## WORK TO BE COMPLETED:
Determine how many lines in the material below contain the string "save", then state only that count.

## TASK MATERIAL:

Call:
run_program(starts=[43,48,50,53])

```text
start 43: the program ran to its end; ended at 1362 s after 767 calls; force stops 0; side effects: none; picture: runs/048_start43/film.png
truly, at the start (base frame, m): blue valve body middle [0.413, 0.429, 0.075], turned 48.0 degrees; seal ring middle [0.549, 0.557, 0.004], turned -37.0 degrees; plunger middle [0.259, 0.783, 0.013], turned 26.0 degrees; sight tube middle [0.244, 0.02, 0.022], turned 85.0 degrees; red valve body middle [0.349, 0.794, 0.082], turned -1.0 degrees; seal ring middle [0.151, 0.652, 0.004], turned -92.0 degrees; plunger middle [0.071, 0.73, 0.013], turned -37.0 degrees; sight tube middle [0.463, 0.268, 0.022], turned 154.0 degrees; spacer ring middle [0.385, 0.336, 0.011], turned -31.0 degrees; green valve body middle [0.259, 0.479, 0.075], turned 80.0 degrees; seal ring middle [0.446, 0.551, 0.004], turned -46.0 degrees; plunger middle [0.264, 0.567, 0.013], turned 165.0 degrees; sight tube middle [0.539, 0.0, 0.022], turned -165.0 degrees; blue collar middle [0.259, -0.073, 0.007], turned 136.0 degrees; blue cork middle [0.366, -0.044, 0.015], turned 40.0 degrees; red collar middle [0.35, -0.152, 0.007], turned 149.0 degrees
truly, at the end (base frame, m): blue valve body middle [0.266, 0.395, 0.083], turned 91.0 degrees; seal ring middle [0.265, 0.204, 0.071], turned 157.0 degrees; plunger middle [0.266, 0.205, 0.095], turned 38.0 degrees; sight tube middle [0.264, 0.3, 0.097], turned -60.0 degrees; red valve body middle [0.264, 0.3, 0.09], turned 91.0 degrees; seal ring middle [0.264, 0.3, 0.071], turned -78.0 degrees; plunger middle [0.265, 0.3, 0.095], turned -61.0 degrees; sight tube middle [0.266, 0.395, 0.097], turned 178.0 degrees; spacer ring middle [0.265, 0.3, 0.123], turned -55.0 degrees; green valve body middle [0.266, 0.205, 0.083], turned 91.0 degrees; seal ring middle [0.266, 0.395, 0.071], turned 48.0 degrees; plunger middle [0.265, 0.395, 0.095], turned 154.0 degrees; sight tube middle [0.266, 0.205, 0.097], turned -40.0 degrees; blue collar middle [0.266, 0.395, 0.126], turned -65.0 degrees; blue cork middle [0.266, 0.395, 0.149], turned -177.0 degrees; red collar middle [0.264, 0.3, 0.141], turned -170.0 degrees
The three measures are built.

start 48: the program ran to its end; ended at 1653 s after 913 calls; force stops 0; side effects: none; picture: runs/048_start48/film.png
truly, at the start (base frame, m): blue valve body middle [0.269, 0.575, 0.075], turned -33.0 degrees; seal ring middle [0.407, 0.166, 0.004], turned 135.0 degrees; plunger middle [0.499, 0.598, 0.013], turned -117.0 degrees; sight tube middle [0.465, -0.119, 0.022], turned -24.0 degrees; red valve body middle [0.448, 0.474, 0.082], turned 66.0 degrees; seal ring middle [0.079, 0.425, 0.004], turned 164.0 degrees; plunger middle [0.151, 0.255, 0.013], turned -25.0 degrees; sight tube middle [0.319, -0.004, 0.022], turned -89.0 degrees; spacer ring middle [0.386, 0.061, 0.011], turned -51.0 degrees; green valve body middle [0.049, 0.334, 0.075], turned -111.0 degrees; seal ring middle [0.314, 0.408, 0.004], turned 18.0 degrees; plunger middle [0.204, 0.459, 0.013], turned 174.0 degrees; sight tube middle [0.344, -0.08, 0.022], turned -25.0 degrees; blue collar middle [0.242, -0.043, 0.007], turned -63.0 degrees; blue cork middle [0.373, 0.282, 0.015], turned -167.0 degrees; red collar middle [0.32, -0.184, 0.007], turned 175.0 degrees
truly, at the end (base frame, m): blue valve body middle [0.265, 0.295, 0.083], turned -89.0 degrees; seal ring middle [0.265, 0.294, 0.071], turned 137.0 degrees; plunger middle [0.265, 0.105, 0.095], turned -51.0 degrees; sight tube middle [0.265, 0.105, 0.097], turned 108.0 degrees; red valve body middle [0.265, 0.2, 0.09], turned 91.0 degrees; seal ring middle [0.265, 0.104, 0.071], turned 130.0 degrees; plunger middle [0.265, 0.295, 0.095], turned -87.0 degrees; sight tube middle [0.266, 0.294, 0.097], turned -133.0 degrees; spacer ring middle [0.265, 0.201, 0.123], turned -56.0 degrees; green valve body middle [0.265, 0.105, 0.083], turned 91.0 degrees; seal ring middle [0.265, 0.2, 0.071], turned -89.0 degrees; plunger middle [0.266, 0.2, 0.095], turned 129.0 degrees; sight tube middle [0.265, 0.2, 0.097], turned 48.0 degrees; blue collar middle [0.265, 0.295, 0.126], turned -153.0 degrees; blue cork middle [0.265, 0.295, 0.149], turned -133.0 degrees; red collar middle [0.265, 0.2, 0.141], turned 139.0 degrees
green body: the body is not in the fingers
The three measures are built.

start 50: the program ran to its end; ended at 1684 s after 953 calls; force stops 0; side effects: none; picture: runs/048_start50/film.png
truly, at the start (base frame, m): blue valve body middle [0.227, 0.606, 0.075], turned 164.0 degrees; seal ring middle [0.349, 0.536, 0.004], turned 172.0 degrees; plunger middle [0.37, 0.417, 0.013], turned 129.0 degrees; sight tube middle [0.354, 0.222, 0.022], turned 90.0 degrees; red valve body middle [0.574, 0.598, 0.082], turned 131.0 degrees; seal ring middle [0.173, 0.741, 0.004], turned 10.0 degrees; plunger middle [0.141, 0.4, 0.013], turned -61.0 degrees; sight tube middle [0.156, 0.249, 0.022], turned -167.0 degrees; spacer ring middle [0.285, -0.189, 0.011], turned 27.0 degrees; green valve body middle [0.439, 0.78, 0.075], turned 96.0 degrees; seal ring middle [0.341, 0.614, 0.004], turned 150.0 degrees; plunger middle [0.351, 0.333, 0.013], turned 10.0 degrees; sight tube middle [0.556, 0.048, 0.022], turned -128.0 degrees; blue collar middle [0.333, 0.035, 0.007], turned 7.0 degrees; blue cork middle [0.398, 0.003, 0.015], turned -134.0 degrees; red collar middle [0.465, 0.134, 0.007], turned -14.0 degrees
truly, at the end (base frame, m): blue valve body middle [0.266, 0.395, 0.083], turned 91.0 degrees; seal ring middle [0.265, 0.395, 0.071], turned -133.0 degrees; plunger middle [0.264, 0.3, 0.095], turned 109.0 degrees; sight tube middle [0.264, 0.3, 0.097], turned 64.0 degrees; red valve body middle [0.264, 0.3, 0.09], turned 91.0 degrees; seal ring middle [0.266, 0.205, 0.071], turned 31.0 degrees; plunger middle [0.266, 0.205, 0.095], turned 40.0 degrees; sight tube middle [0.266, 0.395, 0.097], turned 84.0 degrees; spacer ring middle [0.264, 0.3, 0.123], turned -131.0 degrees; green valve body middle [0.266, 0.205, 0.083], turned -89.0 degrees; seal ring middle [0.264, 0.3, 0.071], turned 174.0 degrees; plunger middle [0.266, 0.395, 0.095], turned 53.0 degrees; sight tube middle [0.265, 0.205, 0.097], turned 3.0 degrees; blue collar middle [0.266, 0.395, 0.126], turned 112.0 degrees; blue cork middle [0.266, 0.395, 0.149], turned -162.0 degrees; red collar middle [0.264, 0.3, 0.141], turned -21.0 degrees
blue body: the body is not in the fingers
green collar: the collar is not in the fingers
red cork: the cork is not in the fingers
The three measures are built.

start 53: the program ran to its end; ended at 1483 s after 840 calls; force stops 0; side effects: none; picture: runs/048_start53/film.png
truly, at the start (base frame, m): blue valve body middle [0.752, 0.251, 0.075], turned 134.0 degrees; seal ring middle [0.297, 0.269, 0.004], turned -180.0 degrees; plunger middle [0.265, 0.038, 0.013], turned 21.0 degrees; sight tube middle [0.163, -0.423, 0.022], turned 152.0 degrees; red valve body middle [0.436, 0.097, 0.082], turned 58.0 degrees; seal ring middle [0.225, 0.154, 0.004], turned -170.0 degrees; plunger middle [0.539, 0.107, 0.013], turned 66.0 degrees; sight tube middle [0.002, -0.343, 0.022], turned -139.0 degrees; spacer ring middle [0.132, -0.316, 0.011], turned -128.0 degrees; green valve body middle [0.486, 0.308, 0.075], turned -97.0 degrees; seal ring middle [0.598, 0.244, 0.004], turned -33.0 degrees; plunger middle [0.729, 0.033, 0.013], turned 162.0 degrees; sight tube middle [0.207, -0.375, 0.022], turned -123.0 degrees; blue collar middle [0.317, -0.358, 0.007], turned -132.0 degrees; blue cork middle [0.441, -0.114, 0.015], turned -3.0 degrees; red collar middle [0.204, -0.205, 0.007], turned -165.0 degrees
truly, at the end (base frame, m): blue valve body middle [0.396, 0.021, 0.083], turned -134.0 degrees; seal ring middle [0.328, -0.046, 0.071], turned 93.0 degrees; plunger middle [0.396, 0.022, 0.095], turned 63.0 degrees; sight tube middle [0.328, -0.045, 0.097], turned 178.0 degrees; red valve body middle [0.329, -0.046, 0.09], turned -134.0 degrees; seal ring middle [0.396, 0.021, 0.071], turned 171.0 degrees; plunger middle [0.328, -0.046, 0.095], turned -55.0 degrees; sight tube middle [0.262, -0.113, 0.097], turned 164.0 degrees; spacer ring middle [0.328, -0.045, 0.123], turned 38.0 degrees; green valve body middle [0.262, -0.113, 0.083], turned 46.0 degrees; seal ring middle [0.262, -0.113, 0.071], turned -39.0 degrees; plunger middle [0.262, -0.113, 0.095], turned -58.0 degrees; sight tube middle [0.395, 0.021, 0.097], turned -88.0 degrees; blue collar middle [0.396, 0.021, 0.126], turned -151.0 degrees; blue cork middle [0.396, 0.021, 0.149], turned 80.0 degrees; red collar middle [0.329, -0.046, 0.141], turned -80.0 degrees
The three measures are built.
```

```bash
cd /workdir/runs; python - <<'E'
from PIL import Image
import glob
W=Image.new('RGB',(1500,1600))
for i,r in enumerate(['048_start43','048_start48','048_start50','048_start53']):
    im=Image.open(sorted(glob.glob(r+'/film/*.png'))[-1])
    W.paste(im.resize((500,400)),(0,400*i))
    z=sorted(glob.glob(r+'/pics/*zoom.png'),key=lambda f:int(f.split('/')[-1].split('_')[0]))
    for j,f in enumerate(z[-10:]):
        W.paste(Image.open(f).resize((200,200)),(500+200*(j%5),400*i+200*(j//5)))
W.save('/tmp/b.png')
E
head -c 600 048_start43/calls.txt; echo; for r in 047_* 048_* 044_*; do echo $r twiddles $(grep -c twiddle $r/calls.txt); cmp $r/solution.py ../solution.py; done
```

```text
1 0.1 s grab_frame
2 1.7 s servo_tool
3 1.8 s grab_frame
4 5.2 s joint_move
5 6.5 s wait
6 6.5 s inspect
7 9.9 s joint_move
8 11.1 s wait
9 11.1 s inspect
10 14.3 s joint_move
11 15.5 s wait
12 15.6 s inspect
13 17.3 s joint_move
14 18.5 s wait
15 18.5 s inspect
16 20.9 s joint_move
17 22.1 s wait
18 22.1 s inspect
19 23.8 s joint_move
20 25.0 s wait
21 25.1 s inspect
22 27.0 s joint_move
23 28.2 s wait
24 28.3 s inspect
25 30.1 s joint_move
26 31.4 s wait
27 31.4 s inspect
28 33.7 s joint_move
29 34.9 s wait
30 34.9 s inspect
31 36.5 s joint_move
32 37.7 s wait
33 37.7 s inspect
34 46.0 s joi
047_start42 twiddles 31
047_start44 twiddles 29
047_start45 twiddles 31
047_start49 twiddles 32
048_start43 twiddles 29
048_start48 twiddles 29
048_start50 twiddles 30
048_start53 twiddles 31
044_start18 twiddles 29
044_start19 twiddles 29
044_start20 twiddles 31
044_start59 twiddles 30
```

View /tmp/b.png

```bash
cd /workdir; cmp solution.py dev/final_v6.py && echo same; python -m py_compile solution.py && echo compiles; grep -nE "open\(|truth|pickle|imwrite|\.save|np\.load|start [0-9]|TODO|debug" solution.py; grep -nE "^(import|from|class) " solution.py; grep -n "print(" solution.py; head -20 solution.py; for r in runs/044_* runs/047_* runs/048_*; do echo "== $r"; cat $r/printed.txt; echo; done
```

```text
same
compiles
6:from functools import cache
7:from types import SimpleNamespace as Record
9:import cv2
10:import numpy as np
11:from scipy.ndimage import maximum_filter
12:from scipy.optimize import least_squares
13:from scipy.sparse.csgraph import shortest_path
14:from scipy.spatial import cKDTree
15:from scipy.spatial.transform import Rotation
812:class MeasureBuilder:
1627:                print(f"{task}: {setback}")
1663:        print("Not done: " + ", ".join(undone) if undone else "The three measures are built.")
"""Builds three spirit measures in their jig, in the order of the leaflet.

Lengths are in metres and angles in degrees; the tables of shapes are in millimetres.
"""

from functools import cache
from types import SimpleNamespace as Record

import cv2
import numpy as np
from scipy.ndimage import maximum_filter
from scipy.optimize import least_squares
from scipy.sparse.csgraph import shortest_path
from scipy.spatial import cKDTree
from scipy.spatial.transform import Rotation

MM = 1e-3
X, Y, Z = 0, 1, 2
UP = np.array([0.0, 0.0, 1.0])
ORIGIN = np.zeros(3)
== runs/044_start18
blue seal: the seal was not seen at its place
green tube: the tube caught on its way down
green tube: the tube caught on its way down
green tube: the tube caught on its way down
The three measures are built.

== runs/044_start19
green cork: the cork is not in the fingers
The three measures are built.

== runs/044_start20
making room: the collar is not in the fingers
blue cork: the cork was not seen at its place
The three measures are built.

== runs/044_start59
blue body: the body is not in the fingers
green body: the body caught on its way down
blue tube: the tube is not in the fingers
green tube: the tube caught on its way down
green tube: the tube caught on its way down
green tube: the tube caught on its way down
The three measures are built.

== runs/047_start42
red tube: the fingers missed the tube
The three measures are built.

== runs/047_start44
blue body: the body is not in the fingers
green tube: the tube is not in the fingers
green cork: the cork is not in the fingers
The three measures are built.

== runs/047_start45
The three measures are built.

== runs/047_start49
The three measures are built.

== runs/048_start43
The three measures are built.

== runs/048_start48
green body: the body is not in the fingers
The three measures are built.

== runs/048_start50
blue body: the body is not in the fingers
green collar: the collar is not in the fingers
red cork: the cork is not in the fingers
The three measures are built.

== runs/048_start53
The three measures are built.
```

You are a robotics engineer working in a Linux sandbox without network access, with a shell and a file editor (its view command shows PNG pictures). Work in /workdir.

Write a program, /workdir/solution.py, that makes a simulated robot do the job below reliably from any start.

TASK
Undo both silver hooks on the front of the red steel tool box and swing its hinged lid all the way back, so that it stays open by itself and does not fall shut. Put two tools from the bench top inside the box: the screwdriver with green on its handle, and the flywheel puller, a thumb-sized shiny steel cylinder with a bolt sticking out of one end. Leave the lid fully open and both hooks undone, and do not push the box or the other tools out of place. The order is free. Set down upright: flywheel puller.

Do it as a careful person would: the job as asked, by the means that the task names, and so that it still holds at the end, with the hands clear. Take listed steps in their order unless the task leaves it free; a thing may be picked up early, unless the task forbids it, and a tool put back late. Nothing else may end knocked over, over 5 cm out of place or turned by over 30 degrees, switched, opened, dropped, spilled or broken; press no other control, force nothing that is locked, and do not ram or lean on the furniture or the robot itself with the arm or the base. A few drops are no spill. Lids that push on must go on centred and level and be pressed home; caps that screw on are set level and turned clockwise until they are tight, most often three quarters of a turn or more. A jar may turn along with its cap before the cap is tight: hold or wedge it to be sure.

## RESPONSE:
2